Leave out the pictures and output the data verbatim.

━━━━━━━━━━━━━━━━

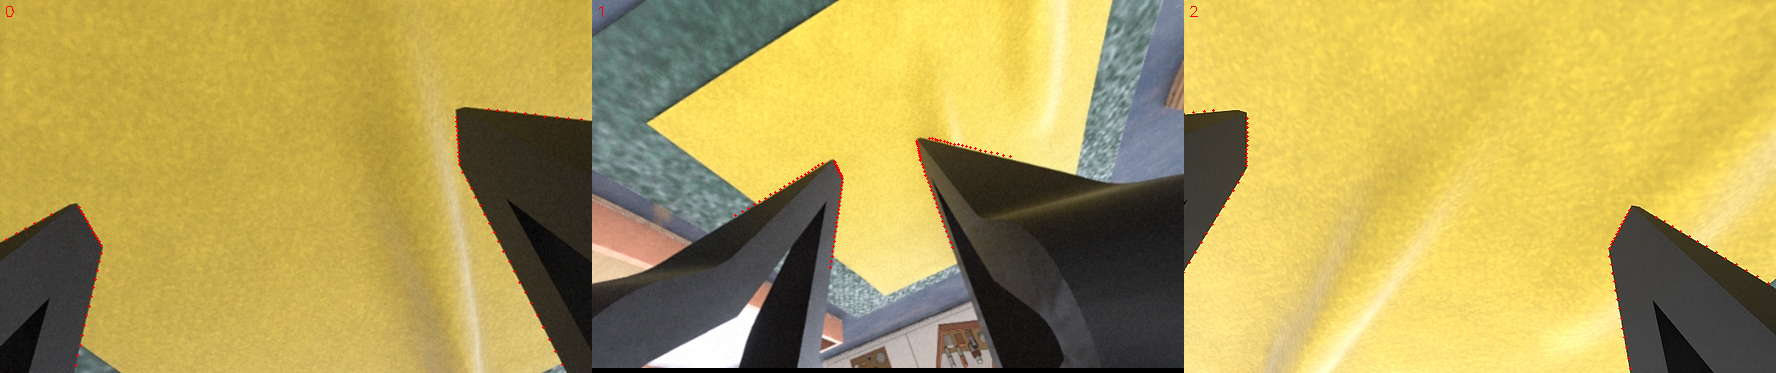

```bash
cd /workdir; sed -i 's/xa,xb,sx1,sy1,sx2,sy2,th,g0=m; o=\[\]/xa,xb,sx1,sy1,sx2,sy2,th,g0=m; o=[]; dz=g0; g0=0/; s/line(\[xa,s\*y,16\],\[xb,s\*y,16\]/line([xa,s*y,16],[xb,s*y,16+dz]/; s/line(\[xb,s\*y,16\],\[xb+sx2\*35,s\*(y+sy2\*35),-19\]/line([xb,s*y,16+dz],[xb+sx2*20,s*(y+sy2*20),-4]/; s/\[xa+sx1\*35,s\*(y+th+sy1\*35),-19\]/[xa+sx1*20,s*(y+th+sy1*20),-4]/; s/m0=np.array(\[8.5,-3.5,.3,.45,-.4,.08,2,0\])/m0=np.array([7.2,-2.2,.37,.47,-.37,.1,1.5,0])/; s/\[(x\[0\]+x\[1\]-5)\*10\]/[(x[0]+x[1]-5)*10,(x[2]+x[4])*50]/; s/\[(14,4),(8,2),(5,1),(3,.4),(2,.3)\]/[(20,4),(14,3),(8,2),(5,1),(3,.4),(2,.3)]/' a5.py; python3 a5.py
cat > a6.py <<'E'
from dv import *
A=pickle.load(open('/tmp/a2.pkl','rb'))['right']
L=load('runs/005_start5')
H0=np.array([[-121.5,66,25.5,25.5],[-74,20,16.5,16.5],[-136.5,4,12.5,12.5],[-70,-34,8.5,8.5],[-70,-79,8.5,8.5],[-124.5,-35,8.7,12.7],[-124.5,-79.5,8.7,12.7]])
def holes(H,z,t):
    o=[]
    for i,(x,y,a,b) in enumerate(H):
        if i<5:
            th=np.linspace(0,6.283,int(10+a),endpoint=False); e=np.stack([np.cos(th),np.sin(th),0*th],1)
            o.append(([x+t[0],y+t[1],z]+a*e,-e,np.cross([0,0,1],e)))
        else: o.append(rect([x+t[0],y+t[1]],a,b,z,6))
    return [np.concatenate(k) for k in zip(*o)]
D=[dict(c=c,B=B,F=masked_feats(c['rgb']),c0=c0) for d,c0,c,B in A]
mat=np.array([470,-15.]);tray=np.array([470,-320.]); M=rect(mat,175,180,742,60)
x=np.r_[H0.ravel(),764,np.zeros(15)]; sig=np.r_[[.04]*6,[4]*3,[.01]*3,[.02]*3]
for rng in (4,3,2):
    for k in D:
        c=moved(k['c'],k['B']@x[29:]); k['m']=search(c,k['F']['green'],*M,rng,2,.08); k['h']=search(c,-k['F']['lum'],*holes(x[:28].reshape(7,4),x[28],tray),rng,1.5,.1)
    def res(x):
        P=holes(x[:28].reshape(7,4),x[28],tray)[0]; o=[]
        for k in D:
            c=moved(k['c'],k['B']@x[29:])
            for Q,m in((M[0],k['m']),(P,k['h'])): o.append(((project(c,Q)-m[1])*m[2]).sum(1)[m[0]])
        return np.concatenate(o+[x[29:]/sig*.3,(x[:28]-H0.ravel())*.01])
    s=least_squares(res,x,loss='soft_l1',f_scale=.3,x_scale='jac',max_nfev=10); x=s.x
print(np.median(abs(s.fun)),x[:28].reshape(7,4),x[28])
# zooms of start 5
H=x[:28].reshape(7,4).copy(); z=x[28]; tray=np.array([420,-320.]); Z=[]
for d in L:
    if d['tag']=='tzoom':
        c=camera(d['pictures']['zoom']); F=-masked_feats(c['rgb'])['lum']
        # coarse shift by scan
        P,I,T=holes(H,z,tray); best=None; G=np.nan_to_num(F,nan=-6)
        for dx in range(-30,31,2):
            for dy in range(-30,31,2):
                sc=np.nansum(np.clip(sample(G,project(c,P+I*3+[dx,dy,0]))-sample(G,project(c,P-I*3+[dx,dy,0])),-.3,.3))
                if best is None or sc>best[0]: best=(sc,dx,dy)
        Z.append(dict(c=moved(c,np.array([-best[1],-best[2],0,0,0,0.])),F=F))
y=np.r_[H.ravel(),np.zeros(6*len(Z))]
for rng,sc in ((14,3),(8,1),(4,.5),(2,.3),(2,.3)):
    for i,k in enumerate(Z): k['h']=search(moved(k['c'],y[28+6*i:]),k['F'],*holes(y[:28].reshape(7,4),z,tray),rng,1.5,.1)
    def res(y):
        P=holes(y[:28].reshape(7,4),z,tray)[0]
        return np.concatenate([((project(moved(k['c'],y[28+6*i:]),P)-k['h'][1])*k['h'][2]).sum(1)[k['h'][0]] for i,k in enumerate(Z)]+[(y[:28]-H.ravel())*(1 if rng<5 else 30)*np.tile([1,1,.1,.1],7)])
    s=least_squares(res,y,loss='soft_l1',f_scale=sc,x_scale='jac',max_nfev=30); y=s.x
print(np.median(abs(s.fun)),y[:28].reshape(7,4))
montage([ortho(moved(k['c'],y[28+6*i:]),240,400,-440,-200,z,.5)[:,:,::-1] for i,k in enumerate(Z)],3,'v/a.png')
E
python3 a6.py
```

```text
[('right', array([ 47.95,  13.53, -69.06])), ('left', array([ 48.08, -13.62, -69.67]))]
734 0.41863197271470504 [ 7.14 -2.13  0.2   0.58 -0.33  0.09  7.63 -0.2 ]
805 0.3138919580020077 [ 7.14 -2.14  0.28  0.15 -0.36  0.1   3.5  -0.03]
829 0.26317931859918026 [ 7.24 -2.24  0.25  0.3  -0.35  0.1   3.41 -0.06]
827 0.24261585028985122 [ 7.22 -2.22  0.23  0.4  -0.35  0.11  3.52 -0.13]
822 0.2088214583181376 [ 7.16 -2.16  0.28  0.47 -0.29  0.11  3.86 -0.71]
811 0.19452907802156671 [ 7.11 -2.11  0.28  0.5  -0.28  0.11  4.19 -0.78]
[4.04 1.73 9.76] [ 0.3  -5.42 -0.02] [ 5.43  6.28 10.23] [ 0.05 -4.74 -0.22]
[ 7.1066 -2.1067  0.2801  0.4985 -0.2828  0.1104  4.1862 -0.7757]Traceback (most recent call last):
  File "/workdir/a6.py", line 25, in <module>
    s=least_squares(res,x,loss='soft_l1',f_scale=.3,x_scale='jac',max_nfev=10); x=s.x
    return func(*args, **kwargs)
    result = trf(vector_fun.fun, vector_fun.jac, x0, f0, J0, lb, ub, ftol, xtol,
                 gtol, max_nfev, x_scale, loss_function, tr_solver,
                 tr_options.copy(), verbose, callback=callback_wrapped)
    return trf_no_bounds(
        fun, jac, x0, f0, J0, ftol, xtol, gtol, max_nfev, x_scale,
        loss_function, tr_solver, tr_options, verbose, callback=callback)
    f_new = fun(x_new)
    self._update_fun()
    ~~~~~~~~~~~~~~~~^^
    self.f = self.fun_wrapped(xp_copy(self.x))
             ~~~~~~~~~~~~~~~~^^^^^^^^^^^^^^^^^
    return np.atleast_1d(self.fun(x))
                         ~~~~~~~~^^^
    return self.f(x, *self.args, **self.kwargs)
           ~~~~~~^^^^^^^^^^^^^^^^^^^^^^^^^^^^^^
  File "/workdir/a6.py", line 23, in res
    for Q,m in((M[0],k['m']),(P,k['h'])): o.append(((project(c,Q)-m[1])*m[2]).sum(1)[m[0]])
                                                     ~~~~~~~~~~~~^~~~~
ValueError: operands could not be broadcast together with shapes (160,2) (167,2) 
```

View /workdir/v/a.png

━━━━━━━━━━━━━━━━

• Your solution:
```bash
cd /workdir; sed -i 's/xa,xb,sx1,sy1,sx2,sy2,th,g0=m; o=\[\]/xa,xb,sx1,sy1,sx2,sy2,th,g0=m; o=[]; dz=g0; g0=0/; s/line(\[xa,s\*y,16\],\[xb,s\*y,16\]/line([xa,s*y,16],[xb,s*y,16+dz]/; s/line(\[xb,s\*y,16\],\[xb+sx2\*35,s\*(y+sy2\*35),-19\]/line([xb,s*y,16+dz],[xb+sx2*20,s*(y+sy2*20),-4]/; s/\[xa+sx1\*35,s\*(y+th+sy1\*35),-19\]/[xa+sx1*20,s*(y+th+sy1*20),-4]/; s/m0=np.array(\[8.5,-3.5,.3,.45,-.4,.08,2,0\])/m0=np.array([7.2,-2.2,.37,.47,-.37,.1,1.5,0])/; s/\[(x\[0\]+x\[1\]-5)\*10\]/[(x[0]+x[1]-5)*10,(x[2]+x[4])*50]/; s/\[(14,4),(8,2),(5,1),(3,.4),(2,.3)\]/[(20,4),(14,3),(8,2),(5,1),(3,.4),(2,.3)]/' a5.py; python3 a5.py
cat > a6.py <<'E'
from dv import *
A=pickle.load(open('/tmp/a2.pkl','rb'))['right']
L=load('runs/005_start5')
H0=np.array([[-121.5,66,25.5,25.5],[-74,20,16.5,16.5],[-136.5,4,12.5,12.5],[-70,-34,8.5,8.5],[-70,-79,8.5,8.5],[-124.5,-35,8.7,12.7],[-124.5,-79.5,8.7,12.7]])
def holes(H,z,t):
    o=[]
    for i,(x,y,a,b) in enumerate(H):
        if i<5:
            th=np.linspace(0,6.283,int(10+a),endpoint=False); e=np.stack([np.cos(th),np.sin(th),0*th],1)
            o.append(([x+t[0],y+t[1],z]+a*e,-e,np.cross([0,0,1],e)))
        else: o.append(rect([x+t[0],y+t[1]],a,b,z,6))
    return [np.concatenate(k) for k in zip(*o)]
D=[dict(c=c,B=B,F=masked_feats(c['rgb']),c0=c0) for d,c0,c,B in A]
mat=np.array([470,-15.]);tray=np.array([470,-320.]); M=rect(mat,175,180,742,60)
x=np.r_[H0.ravel(),764,np.zeros(15)]; sig=np.r_[[.04]*6,[4]*3,[.01]*3,[.02]*3]
for rng in (4,3,2):
    for k in D:
        c=moved(k['c'],k['B']@x[29:]); k['m']=search(c,k['F']['green'],*M,rng,2,.08); k['h']=search(c,-k['F']['lum'],*holes(x[:28].reshape(7,4),x[28],tray),rng,1.5,.1)
    def res(x):
        P=holes(x[:28].reshape(7,4),x[28],tray)[0]; o=[]
        for k in D:
            c=moved(k['c'],k['B']@x[29:])
            for Q,m in((M[0],k['m']),(P,k['h'])): o.append(((project(c,Q)-m[1])*m[2]).sum(1)[m[0]])
        return np.concatenate(o+[x[29:]/sig*.3,(x[:28]-H0.ravel())*.01])
    s=least_squares(res,x,loss='soft_l1',f_scale=.3,x_scale='jac',max_nfev=10); x=s.x
print(np.median(abs(s.fun)),x[:28].reshape(7,4),x[28])
# zooms of start 5
H=x[:28].reshape(7,4).copy(); z=x[28]; tray=np.array([420,-320.]); Z=[]
for d in L:
    if d['tag']=='tzoom':
        c=camera(d['pictures']['zoom']); F=-masked_feats(c['rgb'])['lum']
        # coarse shift by scan
        P,I,T=holes(H,z,tray); best=None; G=np.nan_to_num(F,nan=-6)
        for dx in range(-30,31,2):
            for dy in range(-30,31,2):
                sc=np.nansum(np.clip(sample(G,project(c,P+I*3+[dx,dy,0]))-sample(G,project(c,P-I*3+[dx,dy,0])),-.3,.3))
                if best is None or sc>best[0]: best=(sc,dx,dy)
        Z.append(dict(c=moved(c,np.array([-best[1],-best[2],0,0,0,0.])),F=F))
y=np.r_[H.ravel(),np.zeros(6*len(Z))]
for rng,sc in ((14,3),(8,1),(4,.5),(2,.3),(2,.3)):
    for i,k in enumerate(Z): k['h']=search(moved(k['c'],y[28+6*i:]),k['F'],*holes(y[:28].reshape(7,4),z,tray),rng,1.5,.1)
    def res(y):
        P=holes(y[:28].reshape(7,4),z,tray)[0]
        return np.concatenate([((project(moved(k['c'],y[28+6*i:]),P)-k['h'][1])*k['h'][2]).sum(1)[k['h'][0]] for i,k in enumerate(Z)]+[(y[:28]-H.ravel())*(1 if rng<5 else 30)*np.tile([1,1,.1,.1],7)])
    s=least_squares(res,y,loss='soft_l1',f_scale=sc,x_scale='jac',max_nfev=30); y=s.x
print(np.median(abs(s.fun)),y[:28].reshape(7,4))
montage([ortho(moved(k['c'],y[28+6*i:]),240,400,-440,-200,z,.5)[:,:,::-1] for i,k in enumerate(Z)],3,'v/a.png')
E
python3 a6.py
```

```text
[('right', array([ 47.95,  13.53, -69.06])), ('left', array([ 48.08, -13.62, -69.67]))]
734 0.41863197271470504 [ 7.14 -2.13  0.2   0.58 -0.33  0.09  7.63 -0.2 ]
805 0.3138919580020077 [ 7.14 -2.14  0.28  0.15 -0.36  0.1   3.5  -0.03]
829 0.26317931859918026 [ 7.24 -2.24  0.25  0.3  -0.35  0.1   3.41 -0.06]
827 0.24261585028985122 [ 7.22 -2.22  0.23  0.4  -0.35  0.11  3.52 -0.13]
822 0.2088214583181376 [ 7.16 -2.16  0.28  0.47 -0.29  0.11  3.86 -0.71]
811 0.19452907802156671 [ 7.11 -2.11  0.28  0.5  -0.28  0.11  4.19 -0.78]
[4.04 1.73 9.76] [ 0.3  -5.42 -0.02] [ 5.43  6.28 10.23] [ 0.05 -4.74 -0.22]
[ 7.1066 -2.1067  0.2801  0.4985 -0.2828  0.1104  4.1862 -0.7757]Traceback (most recent call last):
  File "/workdir/a6.py", line 25, in <module>
    s=least_squares(res,x,loss='soft_l1',f_scale=.3,x_scale='jac',max_nfev=10); x=s.x
    return func(*args, **kwargs)
    result = trf(vector_fun.fun, vector_fun.jac, x0, f0, J0, lb, ub, ftol, xtol,
                 gtol, max_nfev, x_scale, loss_function, tr_solver,
                 tr_options.copy(), verbose, callback=callback_wrapped)
    return trf_no_bounds(
        fun, jac, x0, f0, J0, ftol, xtol, gtol, max_nfev, x_scale,
        loss_function, tr_solver, tr_options, verbose, callback=callback)
    f_new = fun(x_new)
    self._update_fun()
    ~~~~~~~~~~~~~~~~^^
    self.f = self.fun_wrapped(xp_copy(self.x))
             ~~~~~~~~~~~~~~~~^^^^^^^^^^^^^^^^^
    return np.atleast_1d(self.fun(x))
                         ~~~~~~~~^^^
    return self.f(x, *self.args, **self.kwargs)
           ~~~~~~^^^^^^^^^^^^^^^^^^^^^^^^^^^^^^
  File "/workdir/a6.py", line 23, in res
    for Q,m in((M[0],k['m']),(P,k['h'])): o.append(((project(c,Q)-m[1])*m[2]).sum(1)[m[0]])
                                                     ~~~~~~~~~~~~^~~~~
ValueError: operands could not be broadcast together with shapes (160,2) (167,2) 
```

View /workdir/v/a.png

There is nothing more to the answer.